Moreover, I conclude that the trial court erred in holding that claims arising from perceived handicap situations are not actionable under the HCRA. I note that the HCRA does not require that a claimant have a medically cognizable physical disability or mental deficiency, or that the claimant's assertion of a "handicap" be supported by expert testimony. Instead, the definition of the term "handicap" requires only that the claimant have an ascertainable physical or mental characteristic which may be related to disease, injury, etc. See MCL 37.1103; MSA 3.550(103). Moreover, the existence of a determinable physical or mental characteristic is not a "handicap" under the act, regardless of how innocuous or debilitating, unless it is "unrelated to the individual's ability to perform the duties" of the particular job. See Carr v General Motors Corp, 425 Mich 313, 321-322; 389 NW2d 686 (1986); Bowerman v Malloy Lithographing, Inc, 171 Mich 110; 430 NW2d 742 (1988). The act's definition of "handicap" does not focus so much on the status of a claimant's physical or mental condition as it does on whether that condition affects the claimant's performance. Given this *151 emphasis, it would be inconsistent to extend protection under the act only to those claimants with physical or mental conditions that can be medically certified as disabling.

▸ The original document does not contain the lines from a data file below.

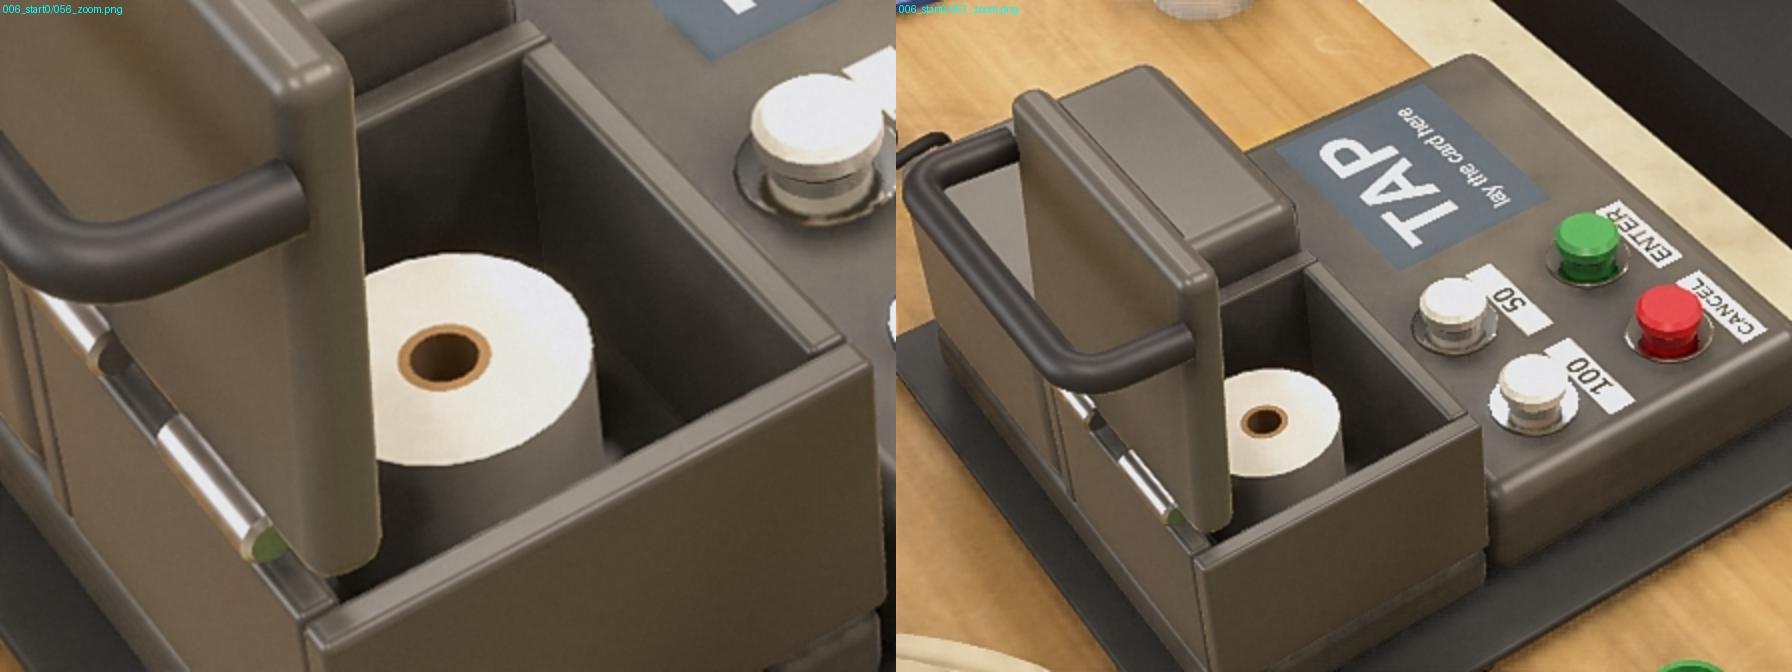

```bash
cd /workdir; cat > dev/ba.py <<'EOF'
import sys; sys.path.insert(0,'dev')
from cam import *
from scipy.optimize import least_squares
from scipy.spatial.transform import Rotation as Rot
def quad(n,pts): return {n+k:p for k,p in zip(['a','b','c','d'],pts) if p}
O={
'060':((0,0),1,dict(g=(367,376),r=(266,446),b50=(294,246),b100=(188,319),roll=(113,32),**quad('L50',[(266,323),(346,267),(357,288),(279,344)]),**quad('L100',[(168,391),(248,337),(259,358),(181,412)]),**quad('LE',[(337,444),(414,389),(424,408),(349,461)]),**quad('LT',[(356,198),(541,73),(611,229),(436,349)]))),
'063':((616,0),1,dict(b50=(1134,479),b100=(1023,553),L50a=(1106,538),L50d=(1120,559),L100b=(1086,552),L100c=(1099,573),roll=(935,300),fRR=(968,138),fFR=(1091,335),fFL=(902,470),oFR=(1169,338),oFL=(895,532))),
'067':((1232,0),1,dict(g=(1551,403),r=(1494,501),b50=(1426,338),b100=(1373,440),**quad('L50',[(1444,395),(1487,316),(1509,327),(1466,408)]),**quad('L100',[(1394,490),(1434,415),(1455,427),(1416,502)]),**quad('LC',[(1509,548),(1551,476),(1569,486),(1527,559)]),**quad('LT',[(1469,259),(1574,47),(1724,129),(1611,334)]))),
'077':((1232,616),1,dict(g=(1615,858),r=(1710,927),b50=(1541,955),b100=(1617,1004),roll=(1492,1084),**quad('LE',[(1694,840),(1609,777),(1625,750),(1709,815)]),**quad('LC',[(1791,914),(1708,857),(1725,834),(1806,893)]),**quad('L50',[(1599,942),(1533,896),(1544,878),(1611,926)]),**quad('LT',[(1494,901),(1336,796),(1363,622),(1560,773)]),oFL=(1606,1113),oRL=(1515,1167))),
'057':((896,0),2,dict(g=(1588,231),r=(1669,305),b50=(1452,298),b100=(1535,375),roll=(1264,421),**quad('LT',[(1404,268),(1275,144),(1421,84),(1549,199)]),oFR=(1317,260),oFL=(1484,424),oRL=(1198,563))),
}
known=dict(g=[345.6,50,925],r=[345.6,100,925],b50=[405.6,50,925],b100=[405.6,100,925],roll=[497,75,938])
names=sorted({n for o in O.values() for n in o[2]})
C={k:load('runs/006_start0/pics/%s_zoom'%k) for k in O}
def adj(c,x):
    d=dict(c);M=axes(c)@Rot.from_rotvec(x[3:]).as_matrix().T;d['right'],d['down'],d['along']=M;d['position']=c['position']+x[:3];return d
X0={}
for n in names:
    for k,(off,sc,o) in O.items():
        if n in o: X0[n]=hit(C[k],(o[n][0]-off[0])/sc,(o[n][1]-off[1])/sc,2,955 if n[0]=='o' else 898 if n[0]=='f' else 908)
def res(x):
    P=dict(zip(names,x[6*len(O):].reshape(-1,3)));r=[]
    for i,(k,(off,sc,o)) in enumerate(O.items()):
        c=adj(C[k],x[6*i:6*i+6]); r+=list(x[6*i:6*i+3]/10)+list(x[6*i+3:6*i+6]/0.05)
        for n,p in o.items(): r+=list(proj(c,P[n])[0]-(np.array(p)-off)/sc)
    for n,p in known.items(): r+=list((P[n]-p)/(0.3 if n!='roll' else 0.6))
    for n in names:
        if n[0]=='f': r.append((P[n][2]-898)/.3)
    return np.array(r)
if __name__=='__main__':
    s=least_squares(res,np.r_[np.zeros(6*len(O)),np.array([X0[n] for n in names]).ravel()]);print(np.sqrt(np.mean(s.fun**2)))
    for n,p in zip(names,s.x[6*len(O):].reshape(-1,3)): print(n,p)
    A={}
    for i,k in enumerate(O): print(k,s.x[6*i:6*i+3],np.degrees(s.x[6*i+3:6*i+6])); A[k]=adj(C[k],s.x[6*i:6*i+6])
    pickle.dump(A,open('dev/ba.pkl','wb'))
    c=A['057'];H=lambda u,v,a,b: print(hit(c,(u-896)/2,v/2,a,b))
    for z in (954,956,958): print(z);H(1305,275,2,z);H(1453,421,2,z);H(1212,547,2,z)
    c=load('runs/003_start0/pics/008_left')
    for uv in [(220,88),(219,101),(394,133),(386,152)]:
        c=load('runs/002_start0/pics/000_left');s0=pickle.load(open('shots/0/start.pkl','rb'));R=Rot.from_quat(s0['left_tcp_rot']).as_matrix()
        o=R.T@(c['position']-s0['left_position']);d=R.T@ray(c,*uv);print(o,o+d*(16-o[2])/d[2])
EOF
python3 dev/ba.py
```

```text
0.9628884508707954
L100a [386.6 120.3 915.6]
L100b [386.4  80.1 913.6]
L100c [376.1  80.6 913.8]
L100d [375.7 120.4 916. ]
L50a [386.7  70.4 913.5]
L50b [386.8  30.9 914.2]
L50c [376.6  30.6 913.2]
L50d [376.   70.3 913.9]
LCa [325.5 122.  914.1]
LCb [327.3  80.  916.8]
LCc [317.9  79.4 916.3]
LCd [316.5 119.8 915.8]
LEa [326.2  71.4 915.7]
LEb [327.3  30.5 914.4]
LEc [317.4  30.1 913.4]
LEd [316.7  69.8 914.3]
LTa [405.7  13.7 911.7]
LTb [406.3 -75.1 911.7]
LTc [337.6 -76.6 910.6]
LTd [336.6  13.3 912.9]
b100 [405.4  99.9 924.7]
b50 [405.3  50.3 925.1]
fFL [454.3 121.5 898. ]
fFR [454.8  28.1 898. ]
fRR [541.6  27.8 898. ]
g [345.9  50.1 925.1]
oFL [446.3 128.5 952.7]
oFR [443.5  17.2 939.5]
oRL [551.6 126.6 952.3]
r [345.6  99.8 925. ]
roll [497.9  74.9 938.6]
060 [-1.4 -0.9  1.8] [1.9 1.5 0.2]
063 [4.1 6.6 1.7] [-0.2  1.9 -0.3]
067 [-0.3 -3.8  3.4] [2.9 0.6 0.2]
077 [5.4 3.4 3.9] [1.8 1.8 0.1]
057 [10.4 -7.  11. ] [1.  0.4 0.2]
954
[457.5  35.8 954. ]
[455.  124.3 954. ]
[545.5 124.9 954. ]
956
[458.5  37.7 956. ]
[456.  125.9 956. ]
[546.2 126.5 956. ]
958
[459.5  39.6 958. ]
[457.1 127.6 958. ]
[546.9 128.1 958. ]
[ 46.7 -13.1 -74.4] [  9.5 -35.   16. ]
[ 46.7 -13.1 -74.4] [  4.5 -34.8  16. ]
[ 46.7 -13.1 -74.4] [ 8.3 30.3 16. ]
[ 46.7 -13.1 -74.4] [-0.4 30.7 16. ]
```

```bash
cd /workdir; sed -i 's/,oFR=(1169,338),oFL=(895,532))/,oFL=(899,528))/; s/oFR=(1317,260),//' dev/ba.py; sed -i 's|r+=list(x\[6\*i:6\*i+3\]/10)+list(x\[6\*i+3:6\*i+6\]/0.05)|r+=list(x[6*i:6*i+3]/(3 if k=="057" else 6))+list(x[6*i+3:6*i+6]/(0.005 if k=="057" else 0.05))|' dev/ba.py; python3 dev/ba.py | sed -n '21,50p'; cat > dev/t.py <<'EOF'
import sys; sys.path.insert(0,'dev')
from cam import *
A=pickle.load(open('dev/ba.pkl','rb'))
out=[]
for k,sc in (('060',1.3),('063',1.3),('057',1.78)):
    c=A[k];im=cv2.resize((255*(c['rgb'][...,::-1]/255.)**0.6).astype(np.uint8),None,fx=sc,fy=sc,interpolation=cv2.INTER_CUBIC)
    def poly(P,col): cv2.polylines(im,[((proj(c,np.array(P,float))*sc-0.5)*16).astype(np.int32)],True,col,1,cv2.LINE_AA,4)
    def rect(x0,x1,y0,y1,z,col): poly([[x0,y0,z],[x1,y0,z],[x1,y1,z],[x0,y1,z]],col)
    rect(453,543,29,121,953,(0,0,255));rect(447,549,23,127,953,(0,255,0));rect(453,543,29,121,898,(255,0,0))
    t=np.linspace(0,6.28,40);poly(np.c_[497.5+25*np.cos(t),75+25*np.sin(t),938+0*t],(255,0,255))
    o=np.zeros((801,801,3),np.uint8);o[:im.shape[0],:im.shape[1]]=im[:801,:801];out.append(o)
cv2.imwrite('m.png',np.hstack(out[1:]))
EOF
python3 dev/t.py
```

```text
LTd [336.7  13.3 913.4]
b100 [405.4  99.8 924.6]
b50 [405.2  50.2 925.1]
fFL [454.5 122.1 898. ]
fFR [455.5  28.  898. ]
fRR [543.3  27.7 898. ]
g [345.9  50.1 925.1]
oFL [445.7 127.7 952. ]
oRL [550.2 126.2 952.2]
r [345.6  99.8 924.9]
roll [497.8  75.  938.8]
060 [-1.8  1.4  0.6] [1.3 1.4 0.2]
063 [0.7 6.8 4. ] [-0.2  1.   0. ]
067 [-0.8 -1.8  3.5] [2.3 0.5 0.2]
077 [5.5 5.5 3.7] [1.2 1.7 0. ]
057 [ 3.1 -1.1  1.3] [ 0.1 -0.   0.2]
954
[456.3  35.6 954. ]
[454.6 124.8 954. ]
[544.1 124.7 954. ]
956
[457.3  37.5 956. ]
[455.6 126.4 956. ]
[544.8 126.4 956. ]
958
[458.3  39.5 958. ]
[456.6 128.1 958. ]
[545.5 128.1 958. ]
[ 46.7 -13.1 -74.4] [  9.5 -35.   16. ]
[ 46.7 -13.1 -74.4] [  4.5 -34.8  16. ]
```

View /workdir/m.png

Further, the HCRA is a remedial statute and is thus to be liberally construed. Wilks v Taylor School Dist, 174 Mich App 232, 241; 435 NW2d 436 (1988). In this regard, the act includes the following prohibition in conjunction with the definition of "handicap":

An employer shall not:

(a) Fail or refuse to hire, recruit, or promote an individual because of a handicap that is unrelated to the individual's ability to perform the duties of a particular job or position. [MCL 37.1202(1); MSA 3.550(202)(1).]

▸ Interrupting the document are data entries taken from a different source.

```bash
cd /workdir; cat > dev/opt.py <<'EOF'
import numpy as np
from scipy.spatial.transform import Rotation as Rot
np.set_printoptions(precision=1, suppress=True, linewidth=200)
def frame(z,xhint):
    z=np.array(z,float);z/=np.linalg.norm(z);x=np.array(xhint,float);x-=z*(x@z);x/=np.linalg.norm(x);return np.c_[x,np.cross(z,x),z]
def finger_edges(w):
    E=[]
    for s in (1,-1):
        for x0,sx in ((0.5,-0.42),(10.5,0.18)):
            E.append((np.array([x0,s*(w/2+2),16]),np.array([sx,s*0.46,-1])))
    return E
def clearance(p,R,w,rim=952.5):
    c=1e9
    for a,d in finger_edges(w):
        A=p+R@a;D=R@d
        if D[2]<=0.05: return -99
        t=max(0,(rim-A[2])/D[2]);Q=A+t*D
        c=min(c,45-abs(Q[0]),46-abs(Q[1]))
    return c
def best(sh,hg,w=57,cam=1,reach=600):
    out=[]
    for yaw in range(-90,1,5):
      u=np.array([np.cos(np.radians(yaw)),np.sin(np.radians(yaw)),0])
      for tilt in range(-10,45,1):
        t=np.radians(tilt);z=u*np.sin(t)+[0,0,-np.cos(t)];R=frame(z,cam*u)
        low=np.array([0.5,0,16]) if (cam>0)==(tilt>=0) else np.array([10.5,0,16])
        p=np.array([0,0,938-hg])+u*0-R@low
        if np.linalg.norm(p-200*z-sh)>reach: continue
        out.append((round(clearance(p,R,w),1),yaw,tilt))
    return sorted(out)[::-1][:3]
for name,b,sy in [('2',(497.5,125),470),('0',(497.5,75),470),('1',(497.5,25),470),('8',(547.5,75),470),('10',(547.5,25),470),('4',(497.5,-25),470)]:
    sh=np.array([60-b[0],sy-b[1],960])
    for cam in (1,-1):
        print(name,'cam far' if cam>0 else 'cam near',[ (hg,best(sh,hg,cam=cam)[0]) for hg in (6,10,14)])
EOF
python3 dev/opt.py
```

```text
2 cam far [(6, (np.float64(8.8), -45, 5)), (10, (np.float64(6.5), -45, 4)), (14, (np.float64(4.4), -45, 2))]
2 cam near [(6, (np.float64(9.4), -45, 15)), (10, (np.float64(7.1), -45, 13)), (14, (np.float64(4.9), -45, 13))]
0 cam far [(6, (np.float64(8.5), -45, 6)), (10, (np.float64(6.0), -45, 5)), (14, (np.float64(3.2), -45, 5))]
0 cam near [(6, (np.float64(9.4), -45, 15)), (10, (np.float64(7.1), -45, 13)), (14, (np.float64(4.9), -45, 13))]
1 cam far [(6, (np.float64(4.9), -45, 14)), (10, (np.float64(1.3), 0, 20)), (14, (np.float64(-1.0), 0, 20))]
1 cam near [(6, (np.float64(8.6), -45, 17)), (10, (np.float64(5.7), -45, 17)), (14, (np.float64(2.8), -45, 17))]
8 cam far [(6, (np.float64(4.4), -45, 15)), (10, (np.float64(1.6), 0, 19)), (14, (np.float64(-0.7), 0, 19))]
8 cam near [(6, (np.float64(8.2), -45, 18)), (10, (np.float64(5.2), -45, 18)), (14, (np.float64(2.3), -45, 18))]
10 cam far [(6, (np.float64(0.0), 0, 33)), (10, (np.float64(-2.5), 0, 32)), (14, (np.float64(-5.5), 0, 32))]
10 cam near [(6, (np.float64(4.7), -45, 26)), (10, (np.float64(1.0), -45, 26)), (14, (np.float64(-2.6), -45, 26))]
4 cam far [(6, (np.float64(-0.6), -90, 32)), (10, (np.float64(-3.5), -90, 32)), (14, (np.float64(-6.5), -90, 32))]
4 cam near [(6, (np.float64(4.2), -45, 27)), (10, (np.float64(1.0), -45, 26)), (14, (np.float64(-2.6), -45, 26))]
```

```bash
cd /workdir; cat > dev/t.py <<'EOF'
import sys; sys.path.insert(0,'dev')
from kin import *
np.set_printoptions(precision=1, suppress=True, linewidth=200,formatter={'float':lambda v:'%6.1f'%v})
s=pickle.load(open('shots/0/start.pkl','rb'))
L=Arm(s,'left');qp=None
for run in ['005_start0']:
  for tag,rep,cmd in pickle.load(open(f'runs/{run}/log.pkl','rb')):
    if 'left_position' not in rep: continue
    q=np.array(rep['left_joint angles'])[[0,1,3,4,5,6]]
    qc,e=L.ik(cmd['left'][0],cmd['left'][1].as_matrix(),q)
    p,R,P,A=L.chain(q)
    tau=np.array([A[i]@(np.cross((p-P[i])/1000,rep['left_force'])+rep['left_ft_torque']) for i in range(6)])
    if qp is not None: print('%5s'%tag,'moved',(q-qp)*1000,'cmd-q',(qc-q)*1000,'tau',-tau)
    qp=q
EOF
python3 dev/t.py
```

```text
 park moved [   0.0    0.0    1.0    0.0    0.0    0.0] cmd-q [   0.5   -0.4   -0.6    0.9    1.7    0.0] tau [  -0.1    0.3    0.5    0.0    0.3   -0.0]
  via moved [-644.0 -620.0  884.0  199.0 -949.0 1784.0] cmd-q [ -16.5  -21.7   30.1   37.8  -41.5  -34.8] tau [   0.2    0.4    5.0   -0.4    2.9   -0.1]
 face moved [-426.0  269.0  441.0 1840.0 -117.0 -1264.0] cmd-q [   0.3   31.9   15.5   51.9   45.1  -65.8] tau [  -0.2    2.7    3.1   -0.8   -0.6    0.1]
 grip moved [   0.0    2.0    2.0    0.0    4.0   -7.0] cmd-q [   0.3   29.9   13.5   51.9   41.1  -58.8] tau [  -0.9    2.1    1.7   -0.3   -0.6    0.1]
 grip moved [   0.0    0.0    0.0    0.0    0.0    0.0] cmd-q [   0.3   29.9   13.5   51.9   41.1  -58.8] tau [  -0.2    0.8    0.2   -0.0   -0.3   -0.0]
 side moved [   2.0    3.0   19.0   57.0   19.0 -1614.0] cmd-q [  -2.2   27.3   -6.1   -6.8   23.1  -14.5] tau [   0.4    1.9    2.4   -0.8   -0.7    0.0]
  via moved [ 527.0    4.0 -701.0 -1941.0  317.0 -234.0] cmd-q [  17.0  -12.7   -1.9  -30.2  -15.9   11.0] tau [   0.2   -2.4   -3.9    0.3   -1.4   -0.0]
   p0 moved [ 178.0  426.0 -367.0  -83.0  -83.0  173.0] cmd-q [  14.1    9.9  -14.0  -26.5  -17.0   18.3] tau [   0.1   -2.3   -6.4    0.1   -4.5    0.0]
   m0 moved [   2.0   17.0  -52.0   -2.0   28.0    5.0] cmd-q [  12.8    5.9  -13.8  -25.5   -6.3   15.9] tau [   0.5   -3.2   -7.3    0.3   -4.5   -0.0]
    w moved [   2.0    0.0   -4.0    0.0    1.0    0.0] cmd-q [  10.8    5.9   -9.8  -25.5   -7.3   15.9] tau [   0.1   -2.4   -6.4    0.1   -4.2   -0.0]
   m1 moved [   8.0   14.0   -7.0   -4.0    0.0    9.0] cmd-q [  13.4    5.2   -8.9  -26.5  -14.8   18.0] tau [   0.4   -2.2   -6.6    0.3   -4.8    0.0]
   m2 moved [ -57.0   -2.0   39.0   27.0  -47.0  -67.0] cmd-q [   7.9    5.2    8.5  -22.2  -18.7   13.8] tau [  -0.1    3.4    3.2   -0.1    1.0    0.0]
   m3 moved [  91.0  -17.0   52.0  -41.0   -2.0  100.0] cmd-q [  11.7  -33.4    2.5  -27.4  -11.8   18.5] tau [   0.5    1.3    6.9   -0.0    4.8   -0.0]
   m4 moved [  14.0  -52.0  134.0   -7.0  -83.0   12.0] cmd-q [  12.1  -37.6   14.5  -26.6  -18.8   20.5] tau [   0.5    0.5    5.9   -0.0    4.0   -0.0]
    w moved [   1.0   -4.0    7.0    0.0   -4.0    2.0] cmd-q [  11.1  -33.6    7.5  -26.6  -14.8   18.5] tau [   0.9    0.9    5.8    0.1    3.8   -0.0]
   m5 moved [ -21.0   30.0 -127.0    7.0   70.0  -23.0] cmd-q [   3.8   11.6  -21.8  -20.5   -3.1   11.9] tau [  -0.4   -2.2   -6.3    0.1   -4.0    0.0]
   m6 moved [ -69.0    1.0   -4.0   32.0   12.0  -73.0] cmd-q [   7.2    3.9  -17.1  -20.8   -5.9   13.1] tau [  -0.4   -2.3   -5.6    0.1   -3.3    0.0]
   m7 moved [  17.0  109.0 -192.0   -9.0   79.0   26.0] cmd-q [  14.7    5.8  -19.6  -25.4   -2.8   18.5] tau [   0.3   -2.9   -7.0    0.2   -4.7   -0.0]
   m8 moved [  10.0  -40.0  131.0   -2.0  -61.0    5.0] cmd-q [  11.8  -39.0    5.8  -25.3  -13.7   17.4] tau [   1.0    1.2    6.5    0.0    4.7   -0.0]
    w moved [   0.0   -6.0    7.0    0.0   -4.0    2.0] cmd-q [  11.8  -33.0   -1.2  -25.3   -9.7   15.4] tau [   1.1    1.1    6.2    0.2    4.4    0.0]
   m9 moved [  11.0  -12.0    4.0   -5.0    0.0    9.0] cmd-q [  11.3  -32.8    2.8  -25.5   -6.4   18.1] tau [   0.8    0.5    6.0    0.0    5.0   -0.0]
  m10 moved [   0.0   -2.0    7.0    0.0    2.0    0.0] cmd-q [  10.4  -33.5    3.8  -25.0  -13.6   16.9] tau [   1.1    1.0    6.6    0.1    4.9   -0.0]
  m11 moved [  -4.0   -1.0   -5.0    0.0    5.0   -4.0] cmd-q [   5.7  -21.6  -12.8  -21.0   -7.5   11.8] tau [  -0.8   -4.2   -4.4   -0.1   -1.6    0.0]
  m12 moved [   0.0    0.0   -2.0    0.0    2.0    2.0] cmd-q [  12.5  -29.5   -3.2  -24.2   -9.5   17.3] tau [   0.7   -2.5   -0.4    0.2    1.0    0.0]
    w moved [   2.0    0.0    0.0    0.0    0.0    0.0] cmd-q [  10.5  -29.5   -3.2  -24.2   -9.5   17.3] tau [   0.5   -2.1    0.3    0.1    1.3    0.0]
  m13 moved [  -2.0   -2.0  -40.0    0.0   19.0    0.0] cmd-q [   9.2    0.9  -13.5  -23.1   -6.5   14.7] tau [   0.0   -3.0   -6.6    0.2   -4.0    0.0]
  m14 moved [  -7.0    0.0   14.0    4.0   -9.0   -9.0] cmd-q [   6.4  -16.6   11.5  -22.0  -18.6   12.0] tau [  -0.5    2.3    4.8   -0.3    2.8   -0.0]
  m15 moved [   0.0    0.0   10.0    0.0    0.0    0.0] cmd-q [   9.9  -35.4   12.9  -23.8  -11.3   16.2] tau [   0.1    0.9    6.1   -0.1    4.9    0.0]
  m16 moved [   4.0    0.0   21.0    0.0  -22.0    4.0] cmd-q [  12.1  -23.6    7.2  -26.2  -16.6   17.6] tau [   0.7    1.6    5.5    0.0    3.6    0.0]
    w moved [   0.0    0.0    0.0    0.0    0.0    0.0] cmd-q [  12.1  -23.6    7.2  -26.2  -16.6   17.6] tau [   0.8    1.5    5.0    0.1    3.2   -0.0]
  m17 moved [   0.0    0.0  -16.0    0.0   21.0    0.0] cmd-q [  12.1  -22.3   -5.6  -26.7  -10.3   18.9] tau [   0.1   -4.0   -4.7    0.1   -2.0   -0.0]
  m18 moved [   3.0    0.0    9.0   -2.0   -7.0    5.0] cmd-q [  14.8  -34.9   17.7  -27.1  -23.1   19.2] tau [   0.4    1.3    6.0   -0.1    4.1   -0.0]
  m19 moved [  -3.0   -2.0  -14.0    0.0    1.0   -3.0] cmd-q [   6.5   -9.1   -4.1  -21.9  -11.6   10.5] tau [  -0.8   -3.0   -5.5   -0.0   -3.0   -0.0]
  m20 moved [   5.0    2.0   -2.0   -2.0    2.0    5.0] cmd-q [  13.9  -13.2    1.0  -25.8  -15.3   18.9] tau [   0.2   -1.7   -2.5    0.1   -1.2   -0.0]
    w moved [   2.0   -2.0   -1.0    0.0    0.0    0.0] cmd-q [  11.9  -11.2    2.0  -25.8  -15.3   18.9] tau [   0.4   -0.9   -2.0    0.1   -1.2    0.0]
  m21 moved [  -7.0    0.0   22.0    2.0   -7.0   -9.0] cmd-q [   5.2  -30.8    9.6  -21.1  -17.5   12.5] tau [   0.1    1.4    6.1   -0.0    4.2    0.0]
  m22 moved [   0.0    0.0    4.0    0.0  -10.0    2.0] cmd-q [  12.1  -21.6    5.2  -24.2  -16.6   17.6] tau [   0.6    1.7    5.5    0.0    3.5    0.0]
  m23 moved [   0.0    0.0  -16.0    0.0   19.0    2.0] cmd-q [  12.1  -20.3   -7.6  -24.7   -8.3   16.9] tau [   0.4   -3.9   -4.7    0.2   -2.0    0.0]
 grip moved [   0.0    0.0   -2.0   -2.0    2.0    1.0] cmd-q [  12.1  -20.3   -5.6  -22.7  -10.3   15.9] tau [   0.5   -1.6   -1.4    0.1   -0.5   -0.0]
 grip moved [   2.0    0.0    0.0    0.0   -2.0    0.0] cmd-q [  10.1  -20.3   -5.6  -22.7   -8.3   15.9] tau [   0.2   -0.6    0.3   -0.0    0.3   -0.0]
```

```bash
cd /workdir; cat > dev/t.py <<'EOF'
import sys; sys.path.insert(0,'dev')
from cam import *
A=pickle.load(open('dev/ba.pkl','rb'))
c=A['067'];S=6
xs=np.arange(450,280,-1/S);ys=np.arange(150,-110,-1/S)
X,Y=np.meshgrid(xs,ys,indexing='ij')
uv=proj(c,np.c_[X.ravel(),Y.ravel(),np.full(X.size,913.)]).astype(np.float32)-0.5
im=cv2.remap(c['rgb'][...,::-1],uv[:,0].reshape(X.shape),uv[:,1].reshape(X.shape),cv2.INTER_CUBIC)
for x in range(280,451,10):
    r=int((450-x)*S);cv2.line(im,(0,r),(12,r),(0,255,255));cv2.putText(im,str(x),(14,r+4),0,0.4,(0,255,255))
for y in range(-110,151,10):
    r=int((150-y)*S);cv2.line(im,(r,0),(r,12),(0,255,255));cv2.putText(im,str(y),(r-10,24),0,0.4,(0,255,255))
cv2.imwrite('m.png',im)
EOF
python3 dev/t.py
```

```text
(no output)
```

In accordance with this remedial purpose, it would be incongruous to prohibit discriminatory conduct in one case, where the victim has an actual physical disability or mental deficiency which is unrelated to job performance, but allow the same type of conduct in another situation, where the victim does not have an actual disability or deficiency but where the employer mistakenly believes otherwise. For example, under the HCRA as interpreted by petitioner and the trial court, an employer would be prohibited from discriminating against a job applicant who is overweight, when weight is unrelated to job performance, but permitted to discriminate against another applicant for the same job who is not overweight, but is perceived to be by the employer. Such an interpretation is unreasonable because the applicant who was perceived to be overweight is equally as aggrieved by the discriminatory treatment as the person who was, in fact, overweight. *152 Further, the result is illogical because the employer's conduct is equally objectionable in either case.

Therefore, I conclude that the trial court erred in finding that the HCRA does not protect those persons who are discriminated against because of a perception that they have a physical disability or mental deficiency, whether or not such condition actually exists.